9. Use Virtually Real Carpet Samples
COST: Free
WHAT IS IT? Eco-friendly design firm Tricycle Inc.’s Tryk sampling tool allows for a very realistic print of a carpet sample on paper stock, but is as recyclable as paper. The company estimates that since 2003, it created over 200,000 paper prints in place of carpet samples for various projects. So if you’re redecorating your living room or maybe an entire office tower, think about the waste you generate in the planning. Tricycle has an eco-impact planning calculator And when you do pick a new carpet, don’t just chuck it; contact the Carpet America Recovery Effort to find out how you can recycle your worn-out rugs.

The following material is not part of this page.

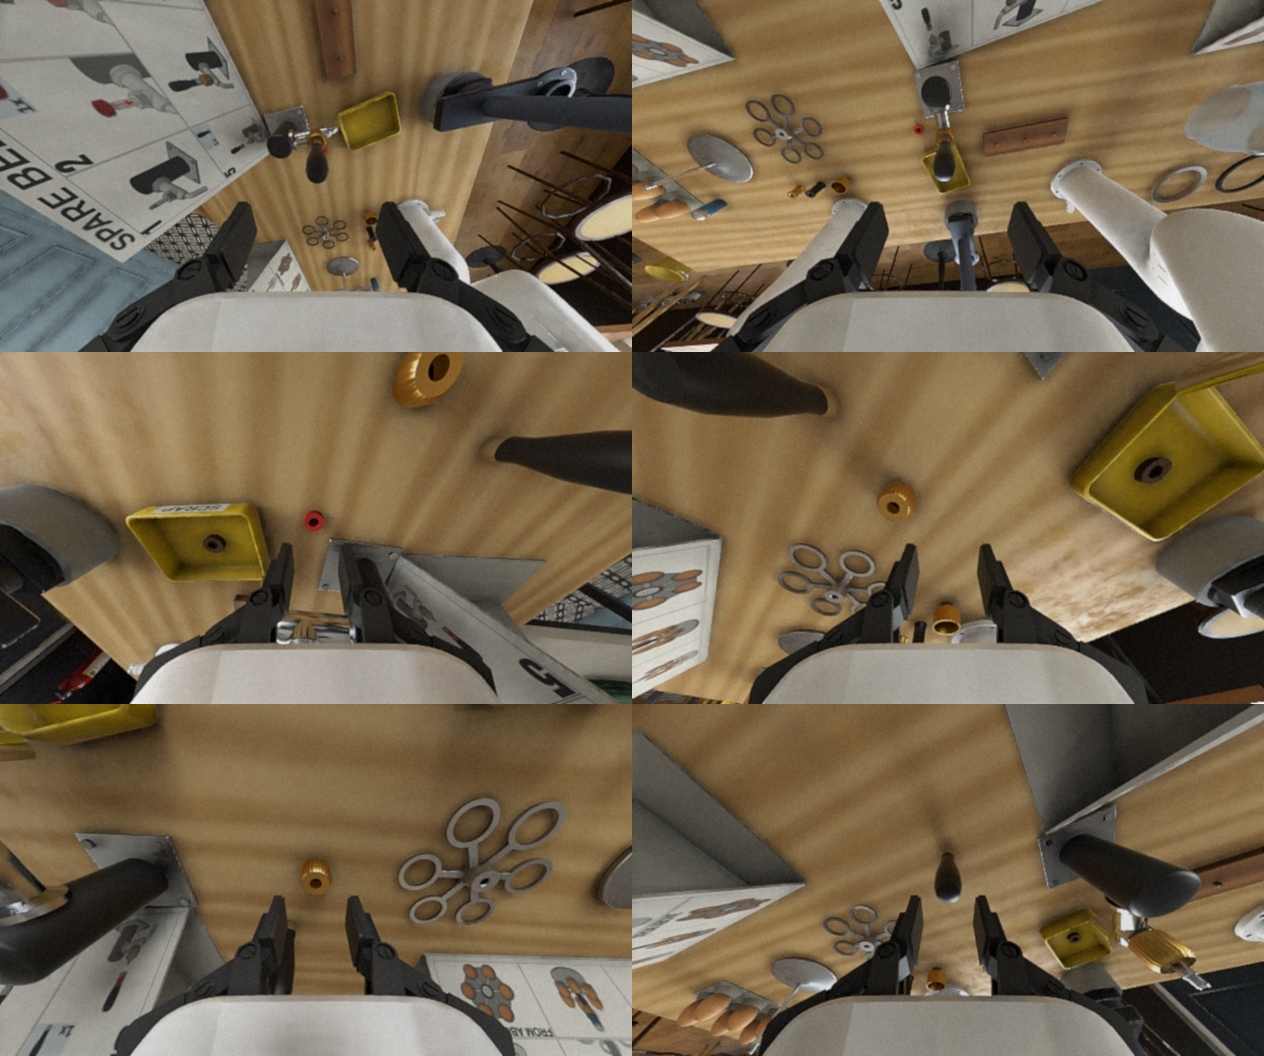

10. Charge Your Cellphone with Kinetic Energy
COST: Less that $50 (we hope)
WHAT IS IT? Idaho’s ME2 Power Inc. wants to help you harness that wasted energy you emit by talking with your hands while on your cell. They’re testing a rechargeable battery powered by the user’s kinetic energy. The concept isn’t necessarily new, with some watch models that run on you swinging your arms now years old, but ME2’s innovations deliver three to seven times more power than competing kinetic-energy solutions. The company is testing it with a pretty good kinetic audience who often finds itself far from a wall plug: the U.S. military. Rumors are a commercial model will be out by the end of the year.